When it comes to travel and food, I am all about the local dishes. But if you are in a country long enough, eventually, you will get a hankering for something different. In Russia, it doesn’t take particularly long to cross that threshold. Now don’t get me wrong, there is nothing exactly abhorrent with Russian cuisine, but there is only so much of a diet based on beetroots, dill, and sour cream that one can take. So, if you happen to be in Moscow for the World Cup, as I will be, here are five alternatives that are as appealing to the stomach as they are to the wallet.
1. Burger Heroes
It might come as a surprise to learn that Russians have something of a burger fixation, and I’m not talking about the shoddy fast food fair that is usually available abroad. No, Russians like their burgers well-done (and by that I mean juicy). Gourmet burgers are everywhere in Moscow, but there is one place that surpasses them all, Burger Heroes. With thick patties, an excellent bun to meat ratio, and fresh produce, it’s not only the best burger joint in Russia but could easily compete against anything the U.S. has to offer. For purists, order the Agent 007, or try the Black Mamba for a more unique taste.
Location: Various locations throughout Moscow.
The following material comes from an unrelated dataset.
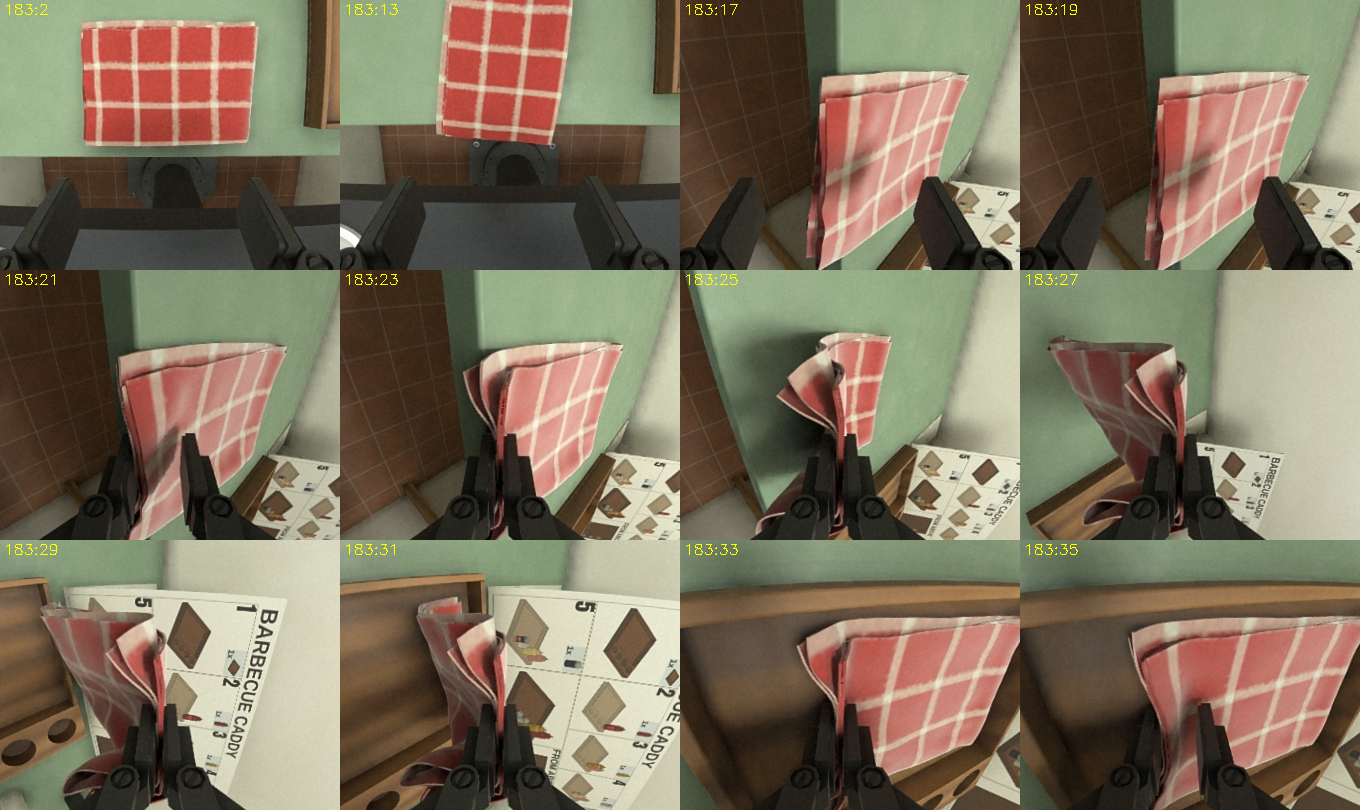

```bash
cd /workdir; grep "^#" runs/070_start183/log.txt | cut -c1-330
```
Avoid their flagship restaurant (Metro Tretyakovskaya) as quality has suffered some due to overcrowding.
Cost: RUB 650 for a burger and a pint.
Tip: One thing you won’t get in Burger Heroes is a burnt burger, so if you don’t like your meat red, make sure you order it well-done (as in overcooked).
The only thing more ubiquitous than burger shops in Moscow is Georgian restaurants. And with good reason, Georgian food is delicious! Really, it’s hard to go wrong with any of the multitude of Georgian Restaurants throughout the city, but if you have a little extra time or want to save a few rubles, then it’s worth taking the purple metro line to Ryazansky Prospekt for a bite at Khinkal’nya. This hole-in-the-wall establishment is run by a kind Georgian family with probably the best Ajarian khachapuri in the city. It’s no thrills dining, and if you go early Saturday morning don’t be surprised to see a few local drunks working off a hangover with a plate of khinkali and a glass of Georgian wine.
Location: Ulitsa Akademika Skryabina, 12 а, Moskva, 101000 (Metro Ryazansky Prospekt).
Cost: Khinkali at RUB 50 apiece.
Tip: The purple line is notorious for overcrowding, so, it’s best to avoid the evening rush hour (5PM-8PM) out to the suburbs.
3. Pizzeria Da Giuseppe
Whatever happened to the sauce on pizza? Half the time I order a pizza, it feels as dry as the Aral Sea. If Russians can make a good burger, one thing they can’t make is a good pie. Luckily they don’t half to. The newly opened Pizzeria Da Giuseppe is owned and operated by a real Italian who makes real Italian pizzas in a wood-fired oven! That should be enough to get you in, but in case you need a little encouragement, Pizzeria Da Giuseppe will be holding World Cup fan events throughout the tournament. Just don’t ask what group Italy is playing in this year.
Location: Ulitsa Aleksandra Solzhenitsyna, 3, Moskva, 109004 (Metro Taganskaya)
Cost: About RUB 400 for a personal pie.
Tip: Complete the experience with a pint of Peroni beer on tap.
If you follow this blog at all, you probably know I loathe hipsters, but I have to admit they know a thing or two about food. Yes, almost everything they come in contact with is gentrified like some kind of perverse Midas touch, but it’s because of them that Moscow has Danilovsky Market, and with it, a myriad of foodie vendor kiosks selling some of the best eats this side of the Iron Curtain. And as any Muscovite in the know will tell you, it’s Danilovsky Market where you can find the very best Pho Bo at the aptly named café, Bo. Trust me it’s worth the 30-minute queue.
Location: Mytnaya Ulitsa, 74, Moskva, 115191 (Metro Tulskaya)
Cost: RUB 350 for a very large bowl of Pho Bo.
Tip: Don’t’ forget to try a mango smoothie. It’s worth the extra rubles!
Darbars is hands down the best Indian restaurant in Moscow and the closest you will come to authentic Indian food in Russia (Ok, that’s not a very high bar, but it’s still good!). With several locations throughout the city, Darbars is where to go when bland food is leaving you delirious for a little spice. The only downside, it’s a bit pricey.
Location: Multiple locations in Moscow and one in Saint Petersburg.
Cost: Expect to spend about RUB 1,500 per person without drinks.
Tip: Like most Indian restaurant’s there is a wide range of regional cuisines on the menu. I usually go for the Rogan Josh.